7:46 (In »Intensities and phenomena in a relationalist universe«)
However, it is the eternalistic background that is the real chimera in this context. To take one example, there are of course lots of local subsystems but no isolated systems anywhere in the Universe. This means that all the theories that require the existence of isolated systems collapse sooner or later. As a consequence of this, it is pointless to go further into physics with theory building that is not background-independent, because if they are the least dependent on a fixed eternalised background, these theories do not hold up to closer scrutiny. In fact, the Universe displays no need whatsoever for fixed backgrounds. The eternalist background is merely a fiction, the last remnant of the Abrahamic and Platonist fantasy of the God that precedes the Creation. But such a God of course does not exist, as we know. He died. The Universe does not need the eternalist background any more than it needs God the creator. Whitehead, Bohr, Barad and Smolin understand this, and their predecessor Leibniz understands it much earlier, but it turns out that this is something so extremely hard to accept for Einstein, who both idolises and is intoxicated by mathematics, which explains why from the point of view of the philosophy of science he clings onto relativism and is not able to move on to relationalism.

14:38 (In »Syntheist temples and monasteries in the global empire«)
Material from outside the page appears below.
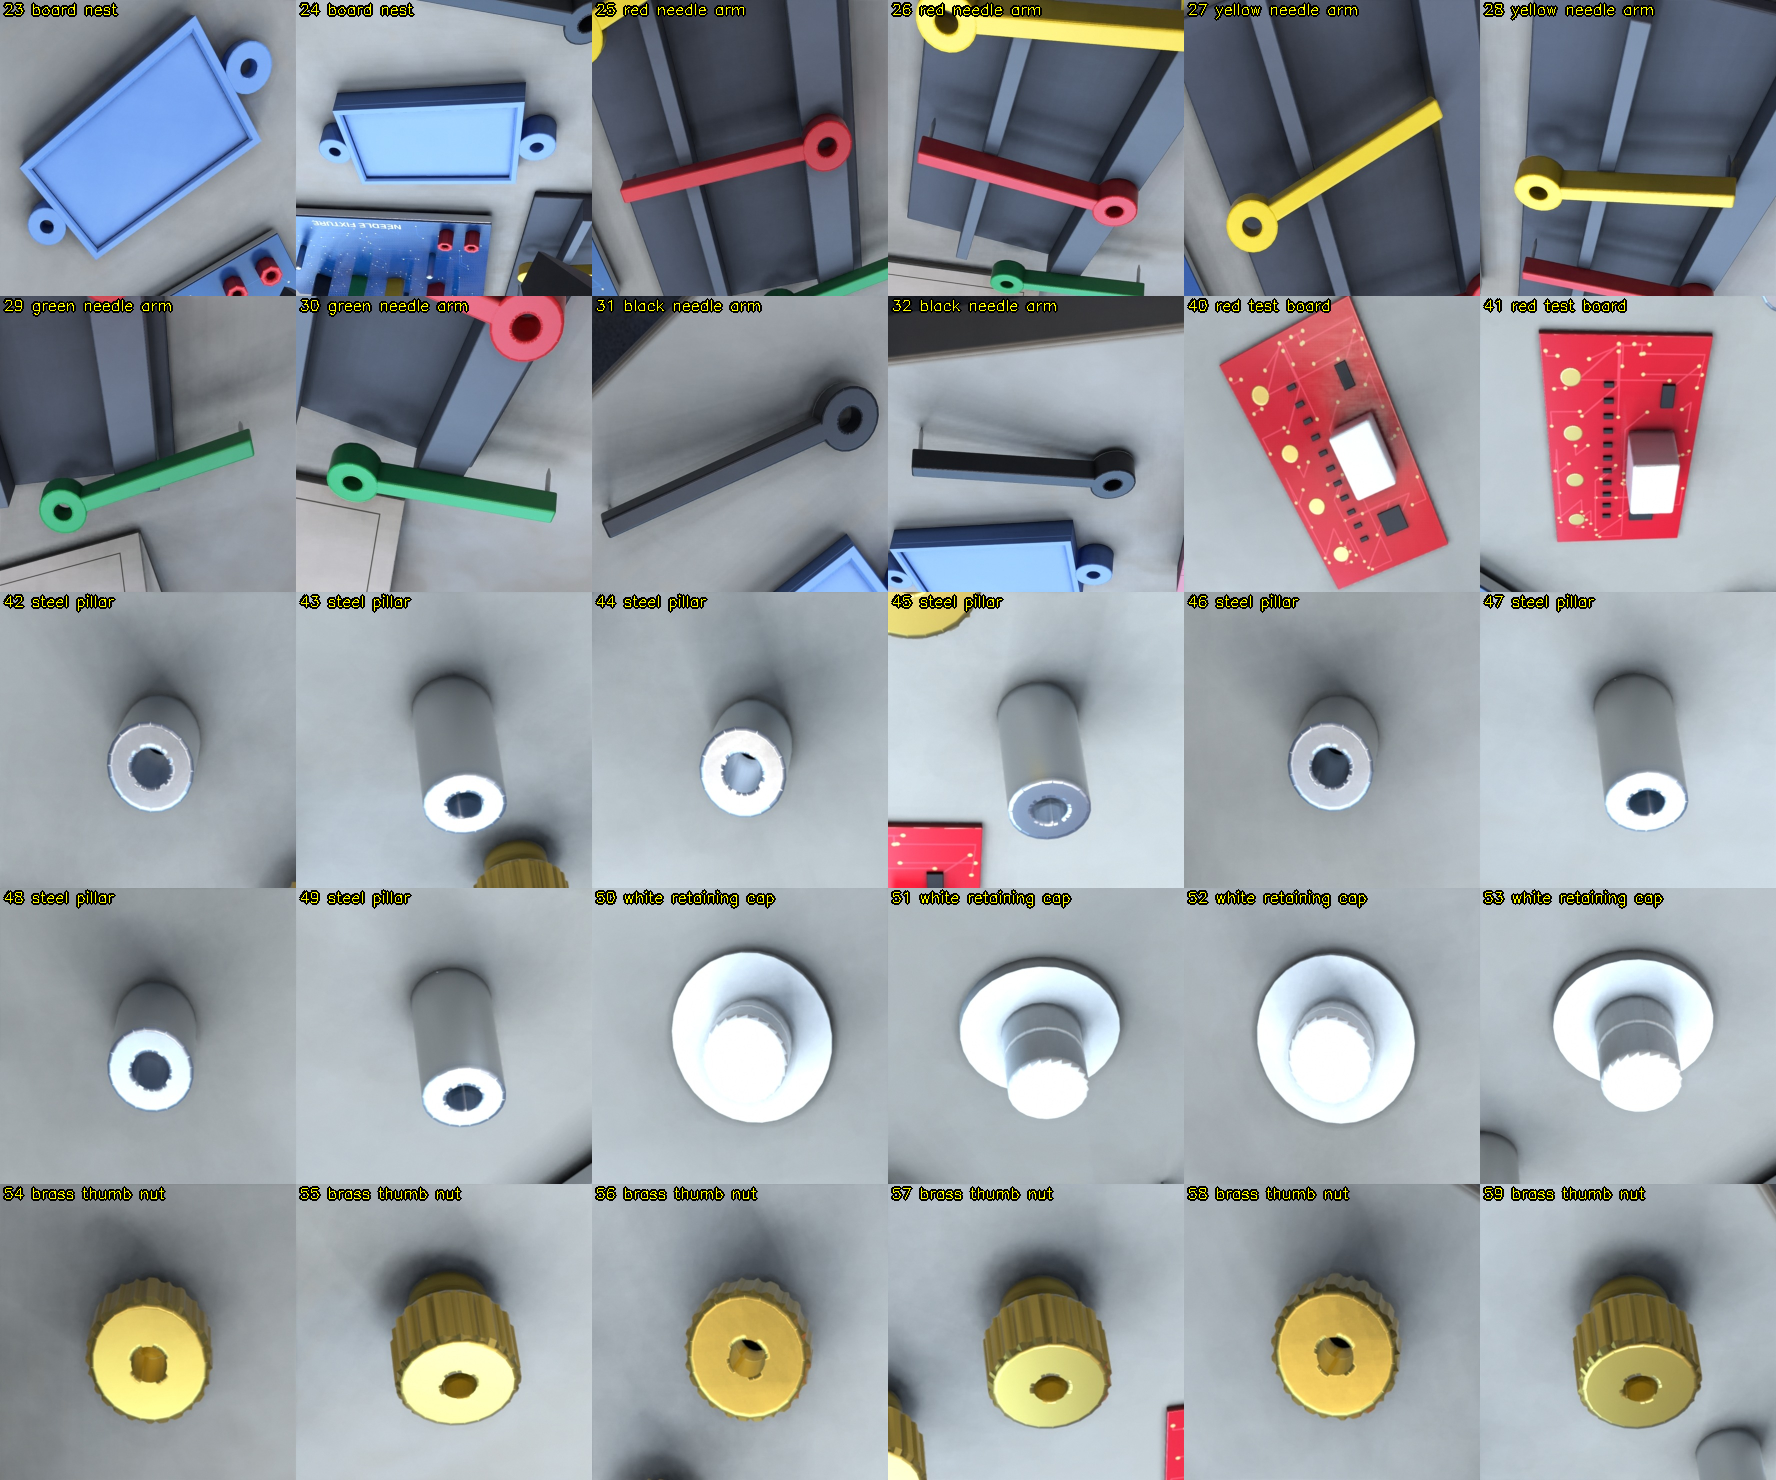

Let us go to the history of philosophical vitalism in order to seek an answer. The difference between the individualist and the dividualist paradigms could not be any clearer than the difference that exists between the otherwise closely-related French philosophers Henri Bergson and Gilles Deleuze. Bergson’s classical vitalism steadfastly sticks to the idea of the sacredness of life as an ontological foundation. For Deleuze however, the celebration of life becomes yet another banal anthropocentrism in a Cartesian universe that has been closed off and anaesthetised for no good reason. Instead, he sees the active intensity itself as the Universe’s fundamental expression for its existence in relation to itself. Deleuze’s pantheist rather than anthropocentric vitalism therefore remain – in the narrative about the Universe’s magnificent capacity for creativity and multiplicity – as much with the marvellous in quantum physics and cosmology as with the marvellous in plants and animals. Therefore it seems quite reasonable that Karen Barad’s, Manuel De Landa’s and Robert Corrington’s intensity-fixated variants of relationalism start from Deleuzian rather than Bergsonian vitalism. It is nature and not what is most closely related to Man that is the vital, and nature is vital in itself based on its own intensity. Therefore Deleuze, Barad and De Landa are naturalist philosophers. The self-confessed syntheist Corrington even calls his philosophical orientation ecstatic naturalism.